The sedge has wither'd from the lake,
    And no birds sing.

O what can ail thee, knight-at-arms!
    So haggard and so woe-begone?
The squirrel's granary is full,
    And the harvest's done.

I see a lily on thy brow
    With anguish moist and fever dew,
And on thy cheeks a fading rose
    Fast withereth too.

I met a lady in the meads,
    Full beautiful -- a faery's child,
Her hair was long, her foot was light,
    And her eyes were wild.

I made a garland for her head,
    And bracelets too, and fragrant zone;
She look'd at me as she did love,
    And made sweet moan.

I set her on my pacing steed,
    And nothing else saw all day long,
For sidelong would she bend, and sing
    A faery's song.

She found me roots of relish sweet,
    And honey wild, and manna dew,
And sure in language strange she said --
    "I love thee true."
She took me to her elfin grot,
    And there she wept, and sigh'd fill sore,
And there I shut her wild wild eyes
    With kisses four.

And there she lulled me asleep,
    And there I dream'd -- Ah! woe betide!
The latest dream I ever dream'd
    On the cold hill's side.

I saw pale kings and princes too,
    Pale warriors, death-pale were they all;
They cried -- "La Belle Dame sans Merci
    Hath thee in thrall!"

I saw their starved lips in the gloam,
    With horrid warning gaped wide,
And I awoke and found me here,
    On the cold hill's side.

And this is why I sojourn here,
    Alone and palely loitering,
Though the sedge is wither'd from the lake,
    And no birds sing.




ODE ON MELANCHOLY

No, no, go not to Lethe, neither twist
    Wolfs-bane, tight-rooted, for its poisonous wine;
Nor suffer thy pale forehead to be kiss'd
    By nightshade, ruby grape of Proserpine;
Make not your rosary of yew-berries,
    Nor let the beetle, nor the death-moth be
        Your mournful Psyche, nor the downy owl
A partner in your sorrow's mysteries;
    For shade to shade will come too drowsily,
        And drown the wakeful anguish of the soul.

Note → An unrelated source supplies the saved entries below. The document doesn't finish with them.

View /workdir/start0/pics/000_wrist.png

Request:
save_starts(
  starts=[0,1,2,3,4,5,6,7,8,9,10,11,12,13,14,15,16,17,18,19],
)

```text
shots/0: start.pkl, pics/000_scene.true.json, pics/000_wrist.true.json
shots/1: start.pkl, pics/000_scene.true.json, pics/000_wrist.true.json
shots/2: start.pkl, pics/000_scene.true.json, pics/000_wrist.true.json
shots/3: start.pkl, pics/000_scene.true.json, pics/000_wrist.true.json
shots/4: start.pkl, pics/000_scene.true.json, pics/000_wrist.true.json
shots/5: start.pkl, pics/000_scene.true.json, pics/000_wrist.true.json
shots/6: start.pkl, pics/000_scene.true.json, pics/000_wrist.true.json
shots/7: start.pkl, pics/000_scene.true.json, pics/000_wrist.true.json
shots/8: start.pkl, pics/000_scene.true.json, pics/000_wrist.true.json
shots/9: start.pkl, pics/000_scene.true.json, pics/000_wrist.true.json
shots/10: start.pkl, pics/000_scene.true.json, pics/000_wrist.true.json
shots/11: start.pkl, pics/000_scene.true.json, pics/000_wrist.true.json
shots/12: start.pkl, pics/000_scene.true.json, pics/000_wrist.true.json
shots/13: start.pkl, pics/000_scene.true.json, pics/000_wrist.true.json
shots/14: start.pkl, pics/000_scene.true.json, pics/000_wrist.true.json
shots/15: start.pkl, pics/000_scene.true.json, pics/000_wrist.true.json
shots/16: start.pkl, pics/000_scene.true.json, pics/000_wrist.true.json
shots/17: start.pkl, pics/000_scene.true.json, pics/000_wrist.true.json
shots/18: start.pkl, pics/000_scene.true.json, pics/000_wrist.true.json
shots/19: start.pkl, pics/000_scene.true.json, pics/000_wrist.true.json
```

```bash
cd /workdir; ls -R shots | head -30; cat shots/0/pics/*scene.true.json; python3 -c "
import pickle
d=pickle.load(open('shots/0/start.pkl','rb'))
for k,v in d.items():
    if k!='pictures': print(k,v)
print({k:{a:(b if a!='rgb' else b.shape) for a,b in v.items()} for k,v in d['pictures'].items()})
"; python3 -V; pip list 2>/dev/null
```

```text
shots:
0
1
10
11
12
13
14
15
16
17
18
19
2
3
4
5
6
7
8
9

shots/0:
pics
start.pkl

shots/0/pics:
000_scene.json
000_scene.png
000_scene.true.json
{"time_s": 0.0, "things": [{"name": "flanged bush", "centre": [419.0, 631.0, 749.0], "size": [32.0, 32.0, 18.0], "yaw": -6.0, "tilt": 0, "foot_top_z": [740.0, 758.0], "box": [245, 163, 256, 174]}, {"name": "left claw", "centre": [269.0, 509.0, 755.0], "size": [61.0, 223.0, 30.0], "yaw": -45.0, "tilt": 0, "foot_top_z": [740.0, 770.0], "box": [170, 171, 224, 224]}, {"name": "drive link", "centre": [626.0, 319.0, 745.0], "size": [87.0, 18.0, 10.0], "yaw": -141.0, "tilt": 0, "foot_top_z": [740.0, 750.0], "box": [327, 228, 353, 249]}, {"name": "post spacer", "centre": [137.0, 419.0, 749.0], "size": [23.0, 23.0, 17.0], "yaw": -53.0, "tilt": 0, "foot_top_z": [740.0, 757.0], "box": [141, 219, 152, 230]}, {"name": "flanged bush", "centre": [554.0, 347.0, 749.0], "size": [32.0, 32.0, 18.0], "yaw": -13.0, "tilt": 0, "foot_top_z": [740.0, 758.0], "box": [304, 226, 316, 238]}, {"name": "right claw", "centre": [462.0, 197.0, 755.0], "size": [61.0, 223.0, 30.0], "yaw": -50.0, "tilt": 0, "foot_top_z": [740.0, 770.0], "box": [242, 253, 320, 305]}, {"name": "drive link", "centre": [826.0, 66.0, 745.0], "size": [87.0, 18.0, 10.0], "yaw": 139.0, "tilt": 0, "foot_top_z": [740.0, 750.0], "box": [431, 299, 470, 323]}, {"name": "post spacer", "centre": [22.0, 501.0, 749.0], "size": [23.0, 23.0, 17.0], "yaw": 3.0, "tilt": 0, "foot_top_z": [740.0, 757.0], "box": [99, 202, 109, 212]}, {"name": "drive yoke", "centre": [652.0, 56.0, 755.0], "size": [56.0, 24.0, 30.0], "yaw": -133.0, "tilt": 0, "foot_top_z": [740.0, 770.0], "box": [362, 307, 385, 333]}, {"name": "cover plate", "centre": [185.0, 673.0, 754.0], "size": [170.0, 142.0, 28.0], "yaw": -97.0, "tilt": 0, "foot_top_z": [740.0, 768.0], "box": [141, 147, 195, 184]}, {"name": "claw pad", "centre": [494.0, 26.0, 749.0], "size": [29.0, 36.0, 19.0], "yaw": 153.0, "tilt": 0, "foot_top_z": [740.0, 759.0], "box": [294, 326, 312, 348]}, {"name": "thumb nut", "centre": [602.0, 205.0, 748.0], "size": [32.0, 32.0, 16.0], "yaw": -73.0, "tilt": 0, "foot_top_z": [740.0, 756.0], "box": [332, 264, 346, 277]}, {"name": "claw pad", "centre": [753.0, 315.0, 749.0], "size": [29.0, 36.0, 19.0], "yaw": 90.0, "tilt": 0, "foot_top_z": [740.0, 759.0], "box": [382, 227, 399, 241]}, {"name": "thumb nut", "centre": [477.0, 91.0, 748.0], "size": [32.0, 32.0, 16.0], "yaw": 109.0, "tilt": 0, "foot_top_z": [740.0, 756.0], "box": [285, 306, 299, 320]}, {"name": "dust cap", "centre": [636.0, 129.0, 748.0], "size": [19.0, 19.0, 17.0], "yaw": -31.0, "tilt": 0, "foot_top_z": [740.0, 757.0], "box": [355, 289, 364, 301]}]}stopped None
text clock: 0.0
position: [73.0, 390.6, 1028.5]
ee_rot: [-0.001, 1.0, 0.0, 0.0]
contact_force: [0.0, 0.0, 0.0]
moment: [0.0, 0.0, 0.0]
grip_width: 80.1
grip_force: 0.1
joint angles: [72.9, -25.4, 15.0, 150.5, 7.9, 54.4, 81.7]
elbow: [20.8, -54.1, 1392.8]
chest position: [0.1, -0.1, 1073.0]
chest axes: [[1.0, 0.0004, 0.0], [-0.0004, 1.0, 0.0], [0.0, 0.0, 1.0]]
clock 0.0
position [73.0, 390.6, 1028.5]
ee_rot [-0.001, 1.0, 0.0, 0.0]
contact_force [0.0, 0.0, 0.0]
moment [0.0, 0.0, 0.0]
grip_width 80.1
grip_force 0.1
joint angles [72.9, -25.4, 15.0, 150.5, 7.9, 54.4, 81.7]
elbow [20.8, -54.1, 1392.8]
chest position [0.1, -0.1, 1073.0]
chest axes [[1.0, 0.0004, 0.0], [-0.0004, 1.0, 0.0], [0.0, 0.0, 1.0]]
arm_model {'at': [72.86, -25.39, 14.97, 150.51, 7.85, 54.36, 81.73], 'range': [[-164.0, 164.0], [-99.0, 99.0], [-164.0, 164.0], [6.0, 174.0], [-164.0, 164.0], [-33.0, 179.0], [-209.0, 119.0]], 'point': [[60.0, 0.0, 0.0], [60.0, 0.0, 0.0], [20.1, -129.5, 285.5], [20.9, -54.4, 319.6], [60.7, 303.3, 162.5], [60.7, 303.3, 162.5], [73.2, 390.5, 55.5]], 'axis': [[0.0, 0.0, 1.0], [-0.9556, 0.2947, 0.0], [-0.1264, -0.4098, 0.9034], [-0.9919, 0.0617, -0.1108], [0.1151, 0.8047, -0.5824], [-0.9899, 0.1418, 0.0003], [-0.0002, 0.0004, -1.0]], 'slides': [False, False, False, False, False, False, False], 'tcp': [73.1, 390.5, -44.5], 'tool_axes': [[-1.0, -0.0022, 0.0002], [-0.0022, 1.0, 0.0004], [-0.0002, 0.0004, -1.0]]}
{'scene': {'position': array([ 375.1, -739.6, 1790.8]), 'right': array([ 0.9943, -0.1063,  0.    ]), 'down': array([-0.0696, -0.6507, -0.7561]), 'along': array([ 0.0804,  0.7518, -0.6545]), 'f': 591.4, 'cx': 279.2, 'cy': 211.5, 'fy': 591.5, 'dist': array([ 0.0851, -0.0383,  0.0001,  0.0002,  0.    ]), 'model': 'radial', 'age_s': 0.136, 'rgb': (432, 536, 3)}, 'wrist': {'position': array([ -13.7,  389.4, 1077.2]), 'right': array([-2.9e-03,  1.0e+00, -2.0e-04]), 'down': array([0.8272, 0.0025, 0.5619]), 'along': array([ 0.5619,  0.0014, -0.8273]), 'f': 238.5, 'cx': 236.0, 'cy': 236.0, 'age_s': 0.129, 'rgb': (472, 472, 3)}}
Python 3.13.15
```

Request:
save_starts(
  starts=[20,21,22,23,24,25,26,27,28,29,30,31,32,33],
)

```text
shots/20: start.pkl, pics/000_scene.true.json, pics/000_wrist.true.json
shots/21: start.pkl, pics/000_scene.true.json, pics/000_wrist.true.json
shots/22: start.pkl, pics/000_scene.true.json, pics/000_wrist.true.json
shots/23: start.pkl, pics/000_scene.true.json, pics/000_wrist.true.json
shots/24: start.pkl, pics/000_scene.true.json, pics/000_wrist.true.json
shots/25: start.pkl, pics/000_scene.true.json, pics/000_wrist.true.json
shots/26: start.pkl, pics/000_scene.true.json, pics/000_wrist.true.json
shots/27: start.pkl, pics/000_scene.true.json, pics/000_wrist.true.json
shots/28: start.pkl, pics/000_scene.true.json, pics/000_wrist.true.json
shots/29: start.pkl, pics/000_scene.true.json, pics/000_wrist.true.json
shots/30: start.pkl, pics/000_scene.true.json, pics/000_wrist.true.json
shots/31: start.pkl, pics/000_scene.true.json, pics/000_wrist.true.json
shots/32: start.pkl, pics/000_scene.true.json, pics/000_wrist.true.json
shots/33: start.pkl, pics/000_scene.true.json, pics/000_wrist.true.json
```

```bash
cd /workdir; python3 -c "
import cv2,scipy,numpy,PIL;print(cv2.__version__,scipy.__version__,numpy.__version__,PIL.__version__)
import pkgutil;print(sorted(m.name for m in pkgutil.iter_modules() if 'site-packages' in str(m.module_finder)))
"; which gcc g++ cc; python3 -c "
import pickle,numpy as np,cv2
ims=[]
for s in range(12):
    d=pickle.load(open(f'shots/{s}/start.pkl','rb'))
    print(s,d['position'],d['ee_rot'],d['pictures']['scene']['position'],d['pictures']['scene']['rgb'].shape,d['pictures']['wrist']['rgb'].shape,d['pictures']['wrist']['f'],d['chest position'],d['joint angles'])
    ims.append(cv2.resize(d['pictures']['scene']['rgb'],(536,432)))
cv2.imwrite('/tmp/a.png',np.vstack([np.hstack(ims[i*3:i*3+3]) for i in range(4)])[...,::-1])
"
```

But when the melancholy fit shall fall
    Sudden from heaven like a weeping cloud,
That fosters the droop-headed flowers all,
    And hides the green hill in an April shroud;
Then glut thy sorrow on a morning rose,
    Or on the rainbow of the salt sand-wave,
        Or on the wealth of globed peonies;
Or if thy mistress some rich anger shows,
    Emprison her soft hand, and let her rave,
        And feed deep, deep upon her peerless eyes.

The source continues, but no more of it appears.